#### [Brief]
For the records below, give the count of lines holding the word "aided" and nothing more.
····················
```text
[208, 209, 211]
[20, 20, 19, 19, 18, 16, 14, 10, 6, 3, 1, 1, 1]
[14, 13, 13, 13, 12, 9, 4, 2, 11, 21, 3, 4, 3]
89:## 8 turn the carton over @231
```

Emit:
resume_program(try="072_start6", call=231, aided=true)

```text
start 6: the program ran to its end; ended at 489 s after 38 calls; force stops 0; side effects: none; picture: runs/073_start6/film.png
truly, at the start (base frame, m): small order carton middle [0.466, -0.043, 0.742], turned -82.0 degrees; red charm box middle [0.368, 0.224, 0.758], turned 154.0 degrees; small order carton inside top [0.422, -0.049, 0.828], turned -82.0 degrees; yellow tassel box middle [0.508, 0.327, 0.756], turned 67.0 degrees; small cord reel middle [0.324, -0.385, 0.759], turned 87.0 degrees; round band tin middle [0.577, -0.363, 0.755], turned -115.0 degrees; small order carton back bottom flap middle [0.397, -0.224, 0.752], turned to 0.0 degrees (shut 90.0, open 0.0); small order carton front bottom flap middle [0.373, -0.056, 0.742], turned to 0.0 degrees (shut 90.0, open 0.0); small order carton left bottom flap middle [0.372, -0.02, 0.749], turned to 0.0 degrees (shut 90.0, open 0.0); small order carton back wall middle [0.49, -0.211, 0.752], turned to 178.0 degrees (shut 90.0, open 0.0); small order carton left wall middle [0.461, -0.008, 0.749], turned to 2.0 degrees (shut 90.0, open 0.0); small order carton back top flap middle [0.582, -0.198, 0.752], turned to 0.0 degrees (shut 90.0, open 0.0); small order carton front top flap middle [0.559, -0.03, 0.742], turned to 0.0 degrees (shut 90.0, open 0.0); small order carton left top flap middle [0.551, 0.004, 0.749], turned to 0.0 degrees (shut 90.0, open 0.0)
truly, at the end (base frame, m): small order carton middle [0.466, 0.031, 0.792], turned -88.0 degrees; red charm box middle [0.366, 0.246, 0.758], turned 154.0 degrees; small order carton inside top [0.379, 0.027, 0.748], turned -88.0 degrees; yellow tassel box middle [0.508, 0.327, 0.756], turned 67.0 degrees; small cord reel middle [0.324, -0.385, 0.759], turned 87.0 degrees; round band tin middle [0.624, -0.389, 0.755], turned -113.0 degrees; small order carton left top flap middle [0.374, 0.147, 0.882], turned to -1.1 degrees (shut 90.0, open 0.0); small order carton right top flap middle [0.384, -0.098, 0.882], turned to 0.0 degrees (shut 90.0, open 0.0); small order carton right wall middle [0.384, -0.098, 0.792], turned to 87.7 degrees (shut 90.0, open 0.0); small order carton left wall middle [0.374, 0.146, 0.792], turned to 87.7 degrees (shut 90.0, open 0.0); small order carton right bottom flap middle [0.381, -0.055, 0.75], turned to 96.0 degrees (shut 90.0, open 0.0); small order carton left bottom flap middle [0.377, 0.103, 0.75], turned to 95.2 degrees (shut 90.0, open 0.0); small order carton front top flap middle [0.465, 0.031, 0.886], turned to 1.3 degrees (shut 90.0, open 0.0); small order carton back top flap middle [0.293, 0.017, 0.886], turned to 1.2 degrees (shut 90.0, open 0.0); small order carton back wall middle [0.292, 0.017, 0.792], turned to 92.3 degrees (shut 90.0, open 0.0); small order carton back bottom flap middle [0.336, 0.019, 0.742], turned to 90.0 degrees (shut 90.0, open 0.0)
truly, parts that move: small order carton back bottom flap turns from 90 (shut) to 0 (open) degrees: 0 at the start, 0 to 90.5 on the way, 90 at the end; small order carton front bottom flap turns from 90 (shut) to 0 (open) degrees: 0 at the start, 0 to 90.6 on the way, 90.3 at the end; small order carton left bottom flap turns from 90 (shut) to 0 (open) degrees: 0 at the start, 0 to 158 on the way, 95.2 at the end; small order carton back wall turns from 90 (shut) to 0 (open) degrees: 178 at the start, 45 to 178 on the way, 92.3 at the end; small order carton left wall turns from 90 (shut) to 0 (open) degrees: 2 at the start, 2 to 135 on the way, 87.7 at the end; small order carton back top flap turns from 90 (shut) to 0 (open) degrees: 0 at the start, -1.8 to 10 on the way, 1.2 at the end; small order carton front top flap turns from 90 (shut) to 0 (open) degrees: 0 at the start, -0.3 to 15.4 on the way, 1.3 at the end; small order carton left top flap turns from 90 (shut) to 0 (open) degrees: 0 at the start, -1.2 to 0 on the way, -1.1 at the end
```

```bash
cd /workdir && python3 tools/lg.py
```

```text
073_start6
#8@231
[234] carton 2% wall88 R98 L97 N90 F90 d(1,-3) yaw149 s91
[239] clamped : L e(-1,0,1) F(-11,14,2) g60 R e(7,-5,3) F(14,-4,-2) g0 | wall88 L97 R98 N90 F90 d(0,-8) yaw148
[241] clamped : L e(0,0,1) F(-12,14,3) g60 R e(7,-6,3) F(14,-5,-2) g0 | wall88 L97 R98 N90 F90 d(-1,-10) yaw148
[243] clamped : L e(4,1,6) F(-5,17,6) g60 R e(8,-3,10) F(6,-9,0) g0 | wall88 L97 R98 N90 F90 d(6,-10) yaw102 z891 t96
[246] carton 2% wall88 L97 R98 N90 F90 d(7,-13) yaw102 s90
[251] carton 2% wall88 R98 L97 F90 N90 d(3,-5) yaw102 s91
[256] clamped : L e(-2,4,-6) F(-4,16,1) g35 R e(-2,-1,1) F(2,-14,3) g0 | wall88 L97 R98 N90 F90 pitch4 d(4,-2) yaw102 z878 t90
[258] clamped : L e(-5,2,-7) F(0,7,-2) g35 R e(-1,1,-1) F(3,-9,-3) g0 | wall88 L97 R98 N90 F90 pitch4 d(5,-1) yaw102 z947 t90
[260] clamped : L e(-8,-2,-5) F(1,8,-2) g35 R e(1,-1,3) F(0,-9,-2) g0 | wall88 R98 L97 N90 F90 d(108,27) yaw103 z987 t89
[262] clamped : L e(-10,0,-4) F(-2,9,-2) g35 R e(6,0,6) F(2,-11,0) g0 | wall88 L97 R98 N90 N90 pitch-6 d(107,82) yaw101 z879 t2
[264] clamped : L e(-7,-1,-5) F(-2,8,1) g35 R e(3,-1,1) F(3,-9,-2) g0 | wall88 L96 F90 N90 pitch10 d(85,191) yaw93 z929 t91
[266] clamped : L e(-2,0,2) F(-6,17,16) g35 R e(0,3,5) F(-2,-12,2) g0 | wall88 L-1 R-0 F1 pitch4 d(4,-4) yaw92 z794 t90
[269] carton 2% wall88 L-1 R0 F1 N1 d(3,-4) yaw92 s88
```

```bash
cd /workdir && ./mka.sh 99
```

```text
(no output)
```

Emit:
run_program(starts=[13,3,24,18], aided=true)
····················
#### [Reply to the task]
2